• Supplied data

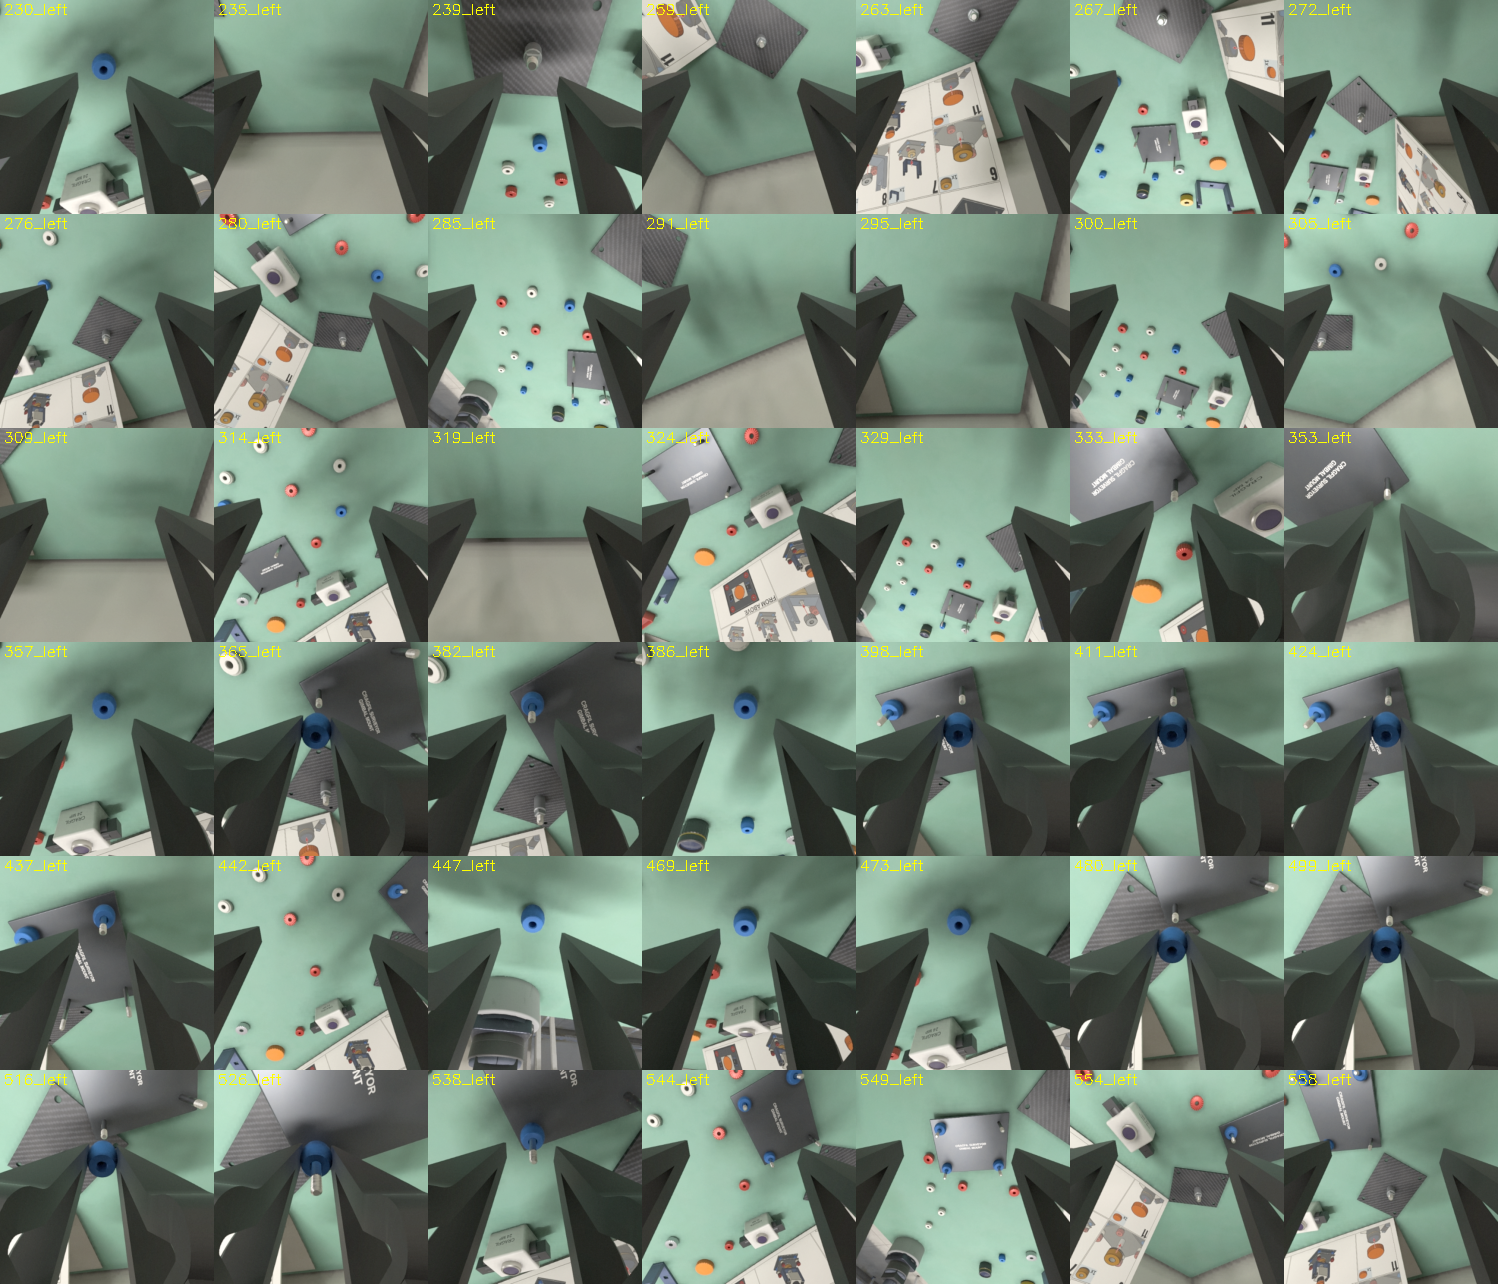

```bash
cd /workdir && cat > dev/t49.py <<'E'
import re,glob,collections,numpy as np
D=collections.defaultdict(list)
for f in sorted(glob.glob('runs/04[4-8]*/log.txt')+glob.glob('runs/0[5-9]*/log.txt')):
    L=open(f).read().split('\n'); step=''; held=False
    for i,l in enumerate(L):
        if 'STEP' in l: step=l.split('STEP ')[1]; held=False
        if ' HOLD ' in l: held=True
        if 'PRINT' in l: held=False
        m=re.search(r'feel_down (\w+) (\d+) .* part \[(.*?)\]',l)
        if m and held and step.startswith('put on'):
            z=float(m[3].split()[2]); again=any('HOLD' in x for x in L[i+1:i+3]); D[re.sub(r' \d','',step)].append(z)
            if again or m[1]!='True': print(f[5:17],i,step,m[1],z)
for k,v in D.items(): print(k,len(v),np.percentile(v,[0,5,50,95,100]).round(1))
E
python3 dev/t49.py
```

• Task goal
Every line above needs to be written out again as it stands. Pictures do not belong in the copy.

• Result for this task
```bash
cd /workdir && cat > dev/t49.py <<'E'
import re,glob,collections,numpy as np
D=collections.defaultdict(list)
for f in sorted(glob.glob('runs/04[4-8]*/log.txt')+glob.glob('runs/0[5-9]*/log.txt')):
    L=open(f).read().split('\n'); step=''; held=False
    for i,l in enumerate(L):
        if 'STEP' in l: step=l.split('STEP ')[1]; held=False
        if ' HOLD ' in l: held=True
        if 'PRINT' in l: held=False
        m=re.search(r'feel_down (\w+) (\d+) .* part \[(.*?)\]',l)
        if m and held and step.startswith('put on'):
            z=float(m[3].split()[2]); again=any('HOLD' in x for x in L[i+1:i+3]); D[re.sub(r' \d','',step)].append(z)
            if again or m[1]!='True': print(f[5:17],i,step,m[1],z)
for k,v in D.items(): print(k,len(v),np.percentile(v,[0,5,50,95,100]).round(1))
E
python3 dev/t49.py
```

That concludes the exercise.